Nascido em Blois, França, em 1886, Guénon recebeu
uma educação convencional em matemática. Em sua juventude ele começou a
explorar as correntes ocultas em Paris e foi iniciado em grupos esotéricos
conectados à Maçonaria, Taoísmo, Advaita Vedanta e Sufismo. Como Blavatsky, ele
sustentava que havia uma tradição esotérica que era a fonte de todas as
religiões, mas diferia muito dela sobre o que a constituía a genuína
continuação desta linhagem. A Teosofia, ele insistia, não o era. Mas por que
razão ele era tão duro quanto a isso? A questão causa mais perplexidade quando
aprendemos que Guénon foi pela primeira vez introduzido ao esoterismo por Gérard
Encausse (melhor conhecido sob o pseudônimo de Papus), que era um
correspondente de HPB e co-fundador da Sociedade Teosófica na França (Quinn,
111).
Ironicamente, uma razão para a atitude de Guénon
poderia provir do fato de que ele e Blavatsky não tinham pontos de vista muito
diferentes. De fato, o erudito Mark Sedgwick, cujo livro “Contra o Mundo
Moderno” é a melhor introdução ao impacto do pensamento de Guénon, enxerga a
Teosofia como uma de suas maiores influências (Sedgwick, 40-44). Já vimos antes
que Blavatsky e Guénon concordavam sobre a existência de uma tradição esotérica
universal. Ambos fizeram uso liberal dos termos sânscritos na exposição de suas
idéias e concordavam a respeito dos perigos do espiritualismo, argumentando que
as sessões espíritas não habilitavam alguém a fazer contato com indivíduos
mortos, mas meramente com seus ‘cascões astrais’, os quais são descartados assim
que o espírito ascende a planos mais altos. Guénon devotou todo um livro,
‘L’erreur spirite’ (“O Erro Espírita”), a esse assunto. Nele escreve: “É bem
sabido que o que pode ser evocado [em uma sessão] não representa o ser real,
pessoal... mas somente os elementos inferiores que o indivíduo de certa forma
deixou no domínio terrestre após a dissolução do composto humano que chamamos
“morte” (Guénon, “L’érreur spirite, 54-55)*.

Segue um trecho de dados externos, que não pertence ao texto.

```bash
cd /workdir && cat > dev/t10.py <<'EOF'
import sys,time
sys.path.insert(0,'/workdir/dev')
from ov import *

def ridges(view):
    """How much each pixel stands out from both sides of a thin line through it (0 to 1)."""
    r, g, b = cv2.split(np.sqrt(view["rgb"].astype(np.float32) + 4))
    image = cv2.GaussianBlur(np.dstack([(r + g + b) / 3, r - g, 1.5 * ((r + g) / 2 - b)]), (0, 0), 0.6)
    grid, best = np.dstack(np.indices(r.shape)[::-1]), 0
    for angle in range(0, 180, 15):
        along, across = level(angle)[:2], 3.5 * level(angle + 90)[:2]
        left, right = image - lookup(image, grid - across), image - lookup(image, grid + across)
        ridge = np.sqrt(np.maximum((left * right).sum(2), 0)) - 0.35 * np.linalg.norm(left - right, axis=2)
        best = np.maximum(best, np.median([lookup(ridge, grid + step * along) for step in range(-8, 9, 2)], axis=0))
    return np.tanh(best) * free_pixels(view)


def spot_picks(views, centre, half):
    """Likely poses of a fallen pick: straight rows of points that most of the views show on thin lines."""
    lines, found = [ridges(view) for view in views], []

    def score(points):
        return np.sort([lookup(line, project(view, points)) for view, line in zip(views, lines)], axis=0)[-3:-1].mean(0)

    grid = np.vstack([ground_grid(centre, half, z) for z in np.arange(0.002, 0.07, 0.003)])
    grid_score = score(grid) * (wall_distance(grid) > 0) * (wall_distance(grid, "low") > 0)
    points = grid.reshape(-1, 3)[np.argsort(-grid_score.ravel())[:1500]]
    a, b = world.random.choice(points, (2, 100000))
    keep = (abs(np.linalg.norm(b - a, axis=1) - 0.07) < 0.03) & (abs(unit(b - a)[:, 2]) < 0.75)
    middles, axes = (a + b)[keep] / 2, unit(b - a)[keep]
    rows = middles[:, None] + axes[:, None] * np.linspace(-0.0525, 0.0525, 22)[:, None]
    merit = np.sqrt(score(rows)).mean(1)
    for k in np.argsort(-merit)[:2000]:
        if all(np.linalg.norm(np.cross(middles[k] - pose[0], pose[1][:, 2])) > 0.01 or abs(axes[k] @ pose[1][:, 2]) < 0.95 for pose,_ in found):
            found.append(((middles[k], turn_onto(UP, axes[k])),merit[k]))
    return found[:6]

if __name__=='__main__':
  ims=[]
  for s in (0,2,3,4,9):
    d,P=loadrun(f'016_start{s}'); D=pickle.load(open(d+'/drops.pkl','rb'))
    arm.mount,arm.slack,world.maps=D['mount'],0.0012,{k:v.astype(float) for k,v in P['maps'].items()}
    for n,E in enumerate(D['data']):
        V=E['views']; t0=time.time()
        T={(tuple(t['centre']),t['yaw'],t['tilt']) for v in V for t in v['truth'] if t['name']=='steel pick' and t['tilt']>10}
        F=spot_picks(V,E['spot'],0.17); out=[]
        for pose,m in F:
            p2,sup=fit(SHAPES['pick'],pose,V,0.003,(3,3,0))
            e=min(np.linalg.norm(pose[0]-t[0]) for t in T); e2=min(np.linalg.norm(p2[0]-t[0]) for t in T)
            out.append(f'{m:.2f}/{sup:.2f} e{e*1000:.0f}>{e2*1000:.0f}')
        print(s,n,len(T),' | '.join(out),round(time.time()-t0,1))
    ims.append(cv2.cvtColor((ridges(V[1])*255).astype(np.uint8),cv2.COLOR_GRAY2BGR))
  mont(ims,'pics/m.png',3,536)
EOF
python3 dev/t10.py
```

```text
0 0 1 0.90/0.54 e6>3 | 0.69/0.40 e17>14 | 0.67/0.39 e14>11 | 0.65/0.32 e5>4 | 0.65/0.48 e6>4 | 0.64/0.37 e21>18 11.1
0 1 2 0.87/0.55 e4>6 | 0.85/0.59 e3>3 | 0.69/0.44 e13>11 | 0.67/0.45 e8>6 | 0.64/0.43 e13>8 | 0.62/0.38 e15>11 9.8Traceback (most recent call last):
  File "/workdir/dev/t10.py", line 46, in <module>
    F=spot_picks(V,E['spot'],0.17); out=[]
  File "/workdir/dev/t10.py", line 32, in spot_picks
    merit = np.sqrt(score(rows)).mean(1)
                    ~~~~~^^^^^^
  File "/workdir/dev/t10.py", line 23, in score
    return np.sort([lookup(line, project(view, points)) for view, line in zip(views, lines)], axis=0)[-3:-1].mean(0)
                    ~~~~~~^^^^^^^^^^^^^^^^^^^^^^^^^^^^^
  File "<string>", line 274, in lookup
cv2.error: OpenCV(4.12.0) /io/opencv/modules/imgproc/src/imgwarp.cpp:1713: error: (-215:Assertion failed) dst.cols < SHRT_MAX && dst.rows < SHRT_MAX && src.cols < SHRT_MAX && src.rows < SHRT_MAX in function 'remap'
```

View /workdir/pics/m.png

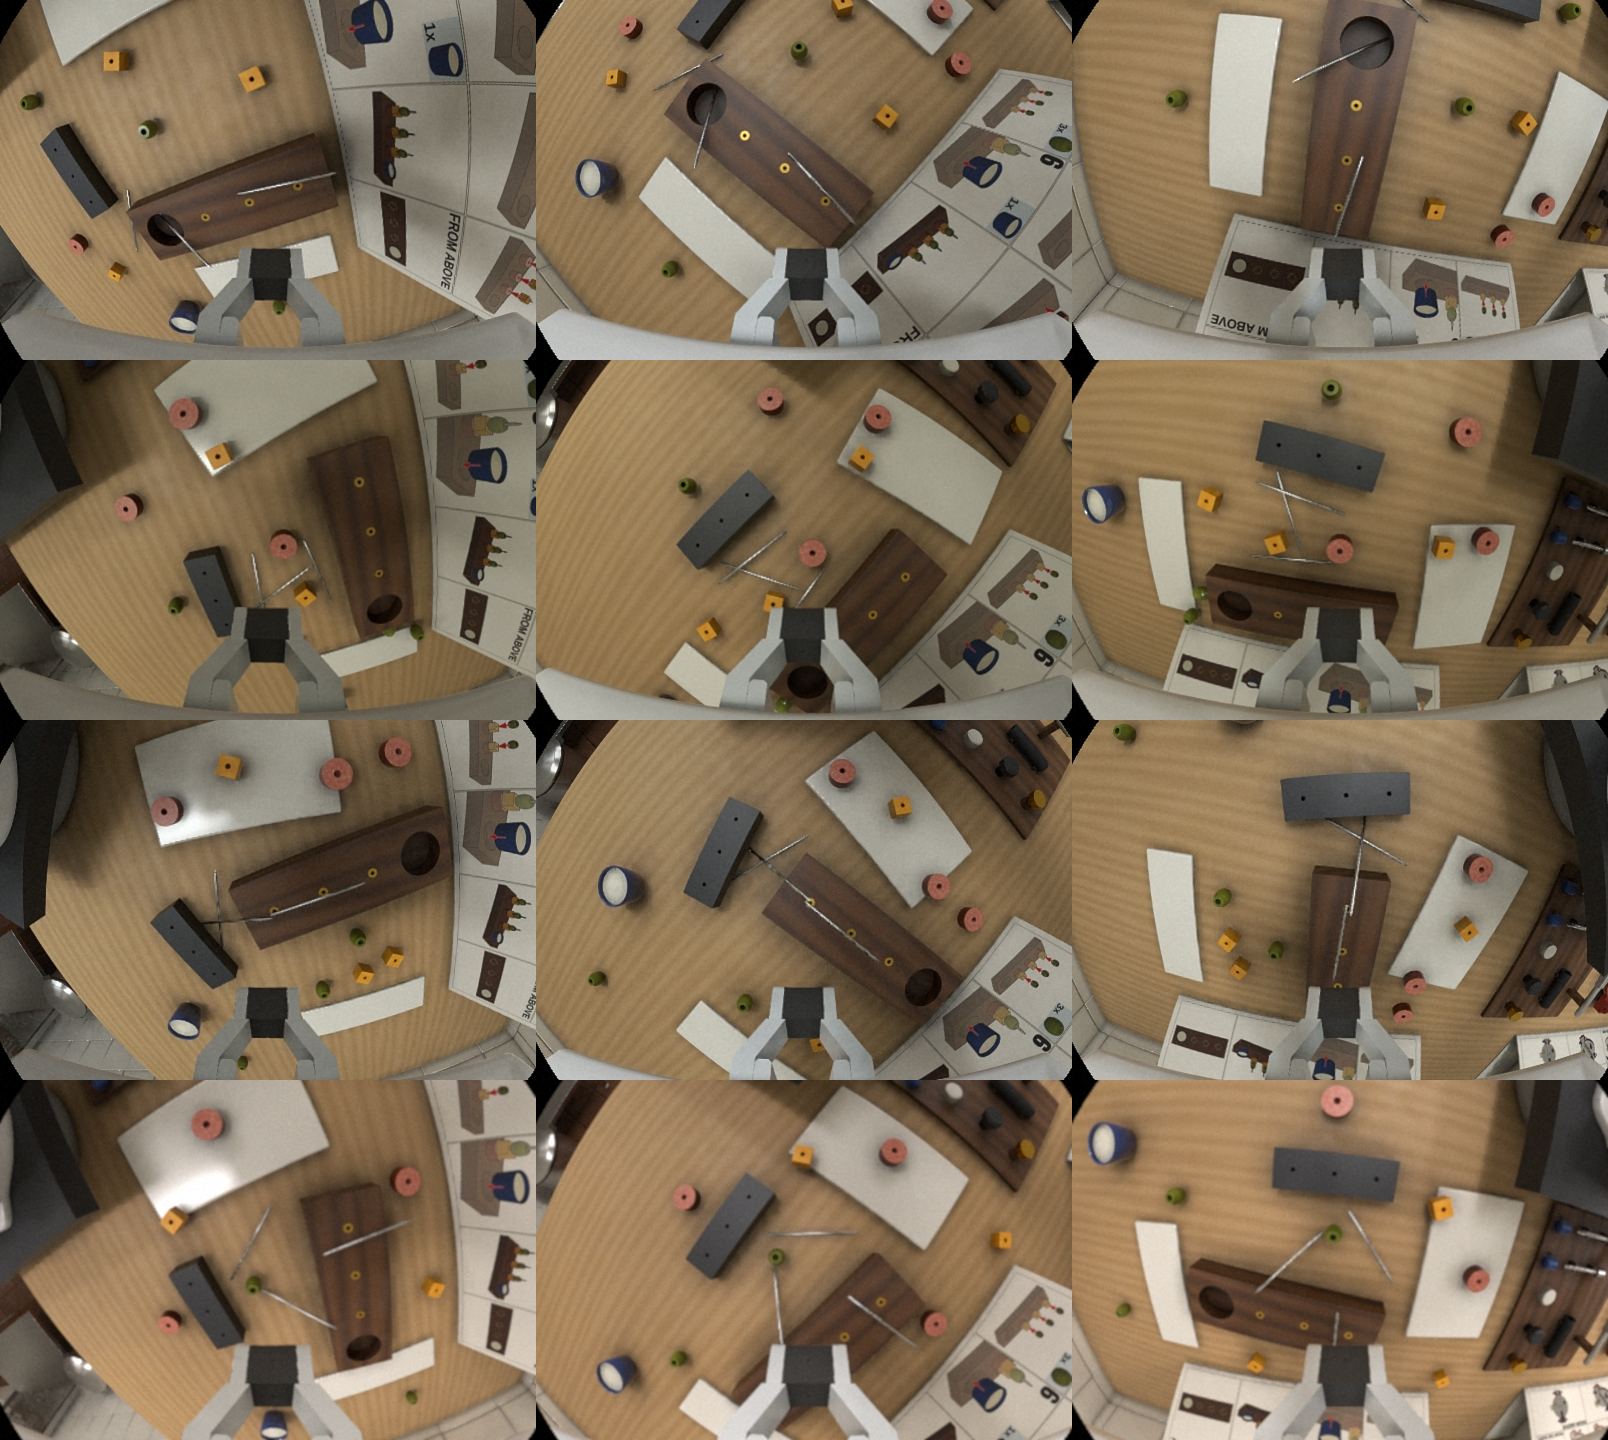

Isto comporta mais que uma pálida semelhança com
o ensinamento teosófico. O próprio Guénon cita Blavatstky ao dizer que os
fenômenos espiritualistas são frequentemente causados por elementos astrais ou
“cascas” que foram deixados pelos que partiram. Ainda insiste, no entanto, que
os Teosofistas estão errados: “Os Teosofistas crêem que a ‘casca’ é um ‘cadáver
astral’, isto é, os restos de um corpo em decomposição, a despeito do fato
de que este corpo é pensado como não tendo sido abandonado pelo espírito por um
tempo mais ou menos longo após a morte (não sendo essencialmente atado ao
‘corpo físico’). "Para nós, a concepção em si de ‘corpos invisíveis’ nos parece
em larga medida errônea ".(Guéon, “L’érreur spirite, 57). Enquanto Guénon admite
que a distinção entre sua visão e a de Blavatsky é sutil, é difícil comprová-lo,
exceto na terminologia. Mas este é um problema comum em algumas formas de
pensamento, particularmente o esoterismo: quanto menor uma diferença é, tanto mais se
insiste nela. A história de
religião nos oferece muitos exemplos.
Guénon também reitera que HPB falou de forma dúbia
sobre o espiritualismo. E, de fato, ela estava profundamente engajada no
movimento espiritual no início dos anos setenta do século XIX. Comentando sobre
suas últimas opiniões de que os médiuns são geralmente fraudulentos ou
seriamente desequilibrados, ele escreve: “Parece que ela se defrontou com o
seguinte dilema: ou ela era apenas uma falsa médium à época de seus ‘clubes de
milagres’ ou era uma pessoa doente” (Guénon, Theosophy, 115-16). Os seguidores
de Blavatsky poderiam replicar que ela sempre pretendeu extrair a verdade do
falso no espiritualismo – conhecer a realidade de vida após a morte e mesmo em
larga medida do fenômeno espiritualista, enquanto mostrava que estes são de um
tipo sinistro e baixo. Uma de suas cartas, datada de 1872, diz “[os
espiritualistas] espíritos não são espíritos, mas espectros – restos, a segunda
pele jogada fora de suas personalidades, que os mortos depositam na luz astral
como as serpentes fazem com as suas na terra, sem deixar nenhuma conexão entre
o réptil e sua vestimenta prévia (Blavatsky, Cartas, 1: 20). Uma outra carta,
contudo, escrito em 1875, comenta: “Aqueles que procuram negar a verdade do
Espiritualismo irão encontrar um Dragão furioso em mim e uma denunciante
impiedosa, onde quer que estejam” (Blavatsky, Letters, 1:101).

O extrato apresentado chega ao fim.